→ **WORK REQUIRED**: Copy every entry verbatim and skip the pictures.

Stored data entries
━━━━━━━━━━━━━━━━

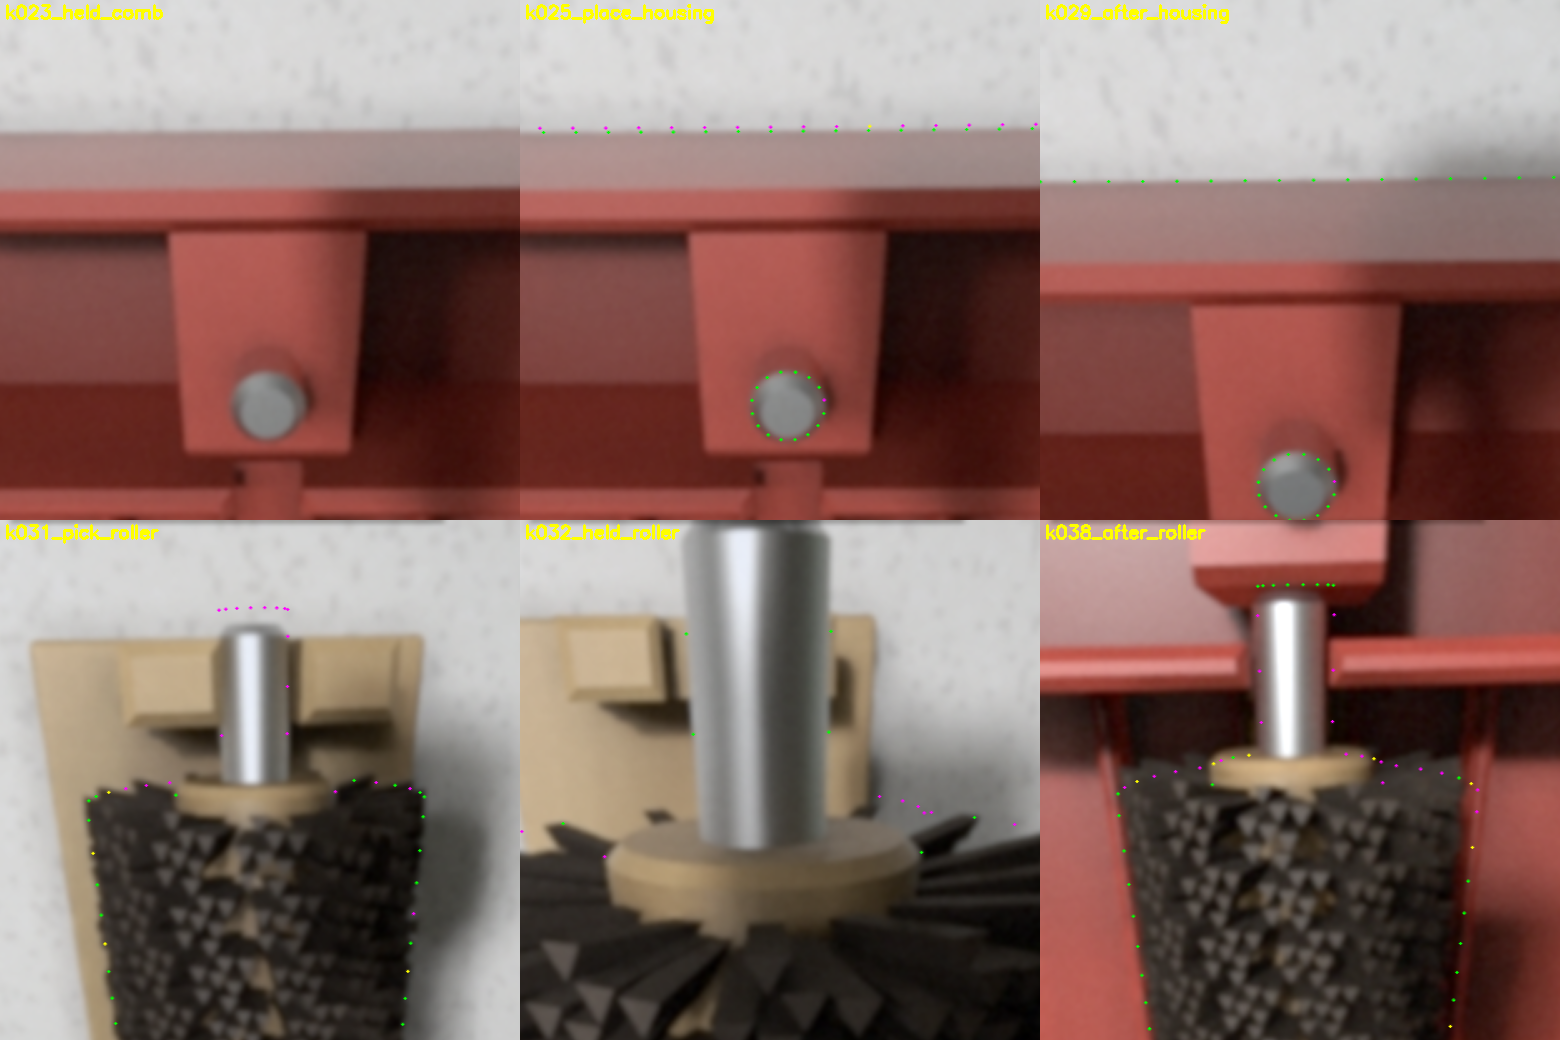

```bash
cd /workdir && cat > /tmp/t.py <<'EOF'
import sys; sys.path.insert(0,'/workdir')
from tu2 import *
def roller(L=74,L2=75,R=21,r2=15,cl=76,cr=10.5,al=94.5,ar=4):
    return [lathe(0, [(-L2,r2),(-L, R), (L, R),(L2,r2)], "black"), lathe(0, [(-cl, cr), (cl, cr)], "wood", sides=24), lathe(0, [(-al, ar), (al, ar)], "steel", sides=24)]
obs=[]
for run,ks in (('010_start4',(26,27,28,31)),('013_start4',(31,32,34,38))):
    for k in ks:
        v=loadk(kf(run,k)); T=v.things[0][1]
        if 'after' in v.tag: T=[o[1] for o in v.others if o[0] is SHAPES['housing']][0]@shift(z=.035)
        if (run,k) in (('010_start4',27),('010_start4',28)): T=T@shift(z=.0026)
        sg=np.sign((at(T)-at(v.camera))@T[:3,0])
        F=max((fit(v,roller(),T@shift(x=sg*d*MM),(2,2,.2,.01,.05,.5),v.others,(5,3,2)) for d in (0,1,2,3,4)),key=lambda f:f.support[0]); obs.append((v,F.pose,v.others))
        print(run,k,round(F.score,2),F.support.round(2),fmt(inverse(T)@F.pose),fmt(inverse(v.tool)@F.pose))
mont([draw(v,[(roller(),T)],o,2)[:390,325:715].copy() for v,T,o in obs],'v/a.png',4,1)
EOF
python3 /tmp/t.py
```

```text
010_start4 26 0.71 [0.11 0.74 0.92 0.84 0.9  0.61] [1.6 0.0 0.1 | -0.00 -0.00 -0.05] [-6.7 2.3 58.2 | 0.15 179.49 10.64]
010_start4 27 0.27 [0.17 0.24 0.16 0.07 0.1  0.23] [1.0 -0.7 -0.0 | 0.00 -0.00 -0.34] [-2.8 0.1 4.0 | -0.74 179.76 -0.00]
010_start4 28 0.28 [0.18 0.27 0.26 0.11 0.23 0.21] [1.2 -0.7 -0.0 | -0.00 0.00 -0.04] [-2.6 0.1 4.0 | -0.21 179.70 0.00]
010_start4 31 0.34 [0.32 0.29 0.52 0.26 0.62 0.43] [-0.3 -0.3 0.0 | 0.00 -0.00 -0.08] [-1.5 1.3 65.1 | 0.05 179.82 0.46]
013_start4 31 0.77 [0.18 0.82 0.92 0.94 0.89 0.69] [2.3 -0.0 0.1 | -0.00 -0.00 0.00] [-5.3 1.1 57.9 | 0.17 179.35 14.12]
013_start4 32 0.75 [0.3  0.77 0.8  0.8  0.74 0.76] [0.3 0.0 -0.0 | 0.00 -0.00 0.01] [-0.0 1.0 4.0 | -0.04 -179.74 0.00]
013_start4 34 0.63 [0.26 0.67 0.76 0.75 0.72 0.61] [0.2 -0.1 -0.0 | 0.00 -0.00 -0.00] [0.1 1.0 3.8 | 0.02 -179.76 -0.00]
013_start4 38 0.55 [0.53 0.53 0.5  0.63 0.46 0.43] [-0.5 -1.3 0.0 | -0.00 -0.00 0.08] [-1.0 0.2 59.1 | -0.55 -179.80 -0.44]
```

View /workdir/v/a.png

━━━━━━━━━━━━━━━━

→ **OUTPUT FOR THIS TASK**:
```bash
cd /workdir && cat > /tmp/t.py <<'EOF'
import sys; sys.path.insert(0,'/workdir')
from tu2 import *
def roller(L=74,L2=75,R=21,r2=15,cl=76,cr=10.5,al=94.5,ar=4):
    return [lathe(0, [(-L2,r2),(-L, R), (L, R),(L2,r2)], "black"), lathe(0, [(-cl, cr), (cl, cr)], "wood", sides=24), lathe(0, [(-al, ar), (al, ar)], "steel", sides=24)]
obs=[]
for run,ks in (('010_start4',(26,27,28,31)),('013_start4',(31,32,34,38))):
    for k in ks:
        v=loadk(kf(run,k)); T=v.things[0][1]
        if 'after' in v.tag: T=[o[1] for o in v.others if o[0] is SHAPES['housing']][0]@shift(z=.035)
        if (run,k) in (('010_start4',27),('010_start4',28)): T=T@shift(z=.0026)
        sg=np.sign((at(T)-at(v.camera))@T[:3,0])
        F=max((fit(v,roller(),T@shift(x=sg*d*MM),(2,2,.2,.01,.05,.5),v.others,(5,3,2)) for d in (0,1,2,3,4)),key=lambda f:f.support[0]); obs.append((v,F.pose,v.others))
        print(run,k,round(F.score,2),F.support.round(2),fmt(inverse(T)@F.pose),fmt(inverse(v.tool)@F.pose))
mont([draw(v,[(roller(),T)],o,2)[:390,325:715].copy() for v,T,o in obs],'v/a.png',4,1)
EOF
python3 /tmp/t.py
```

```text
010_start4 26 0.71 [0.11 0.74 0.92 0.84 0.9  0.61] [1.6 0.0 0.1 | -0.00 -0.00 -0.05] [-6.7 2.3 58.2 | 0.15 179.49 10.64]
010_start4 27 0.27 [0.17 0.24 0.16 0.07 0.1  0.23] [1.0 -0.7 -0.0 | 0.00 -0.00 -0.34] [-2.8 0.1 4.0 | -0.74 179.76 -0.00]
010_start4 28 0.28 [0.18 0.27 0.26 0.11 0.23 0.21] [1.2 -0.7 -0.0 | -0.00 0.00 -0.04] [-2.6 0.1 4.0 | -0.21 179.70 0.00]
010_start4 31 0.34 [0.32 0.29 0.52 0.26 0.62 0.43] [-0.3 -0.3 0.0 | 0.00 -0.00 -0.08] [-1.5 1.3 65.1 | 0.05 179.82 0.46]
013_start4 31 0.77 [0.18 0.82 0.92 0.94 0.89 0.69] [2.3 -0.0 0.1 | -0.00 -0.00 0.00] [-5.3 1.1 57.9 | 0.17 179.35 14.12]
013_start4 32 0.75 [0.3  0.77 0.8  0.8  0.74 0.76] [0.3 0.0 -0.0 | 0.00 -0.00 0.01] [-0.0 1.0 4.0 | -0.04 -179.74 0.00]
013_start4 34 0.63 [0.26 0.67 0.76 0.75 0.72 0.61] [0.2 -0.1 -0.0 | 0.00 -0.00 -0.00] [0.1 1.0 3.8 | 0.02 -179.76 -0.00]
013_start4 38 0.55 [0.53 0.53 0.5  0.63 0.46 0.43] [-0.5 -1.3 0.0 | -0.00 -0.00 0.08] [-1.0 0.2 59.1 | -0.55 -179.80 -0.44]
```

View /workdir/v/a.png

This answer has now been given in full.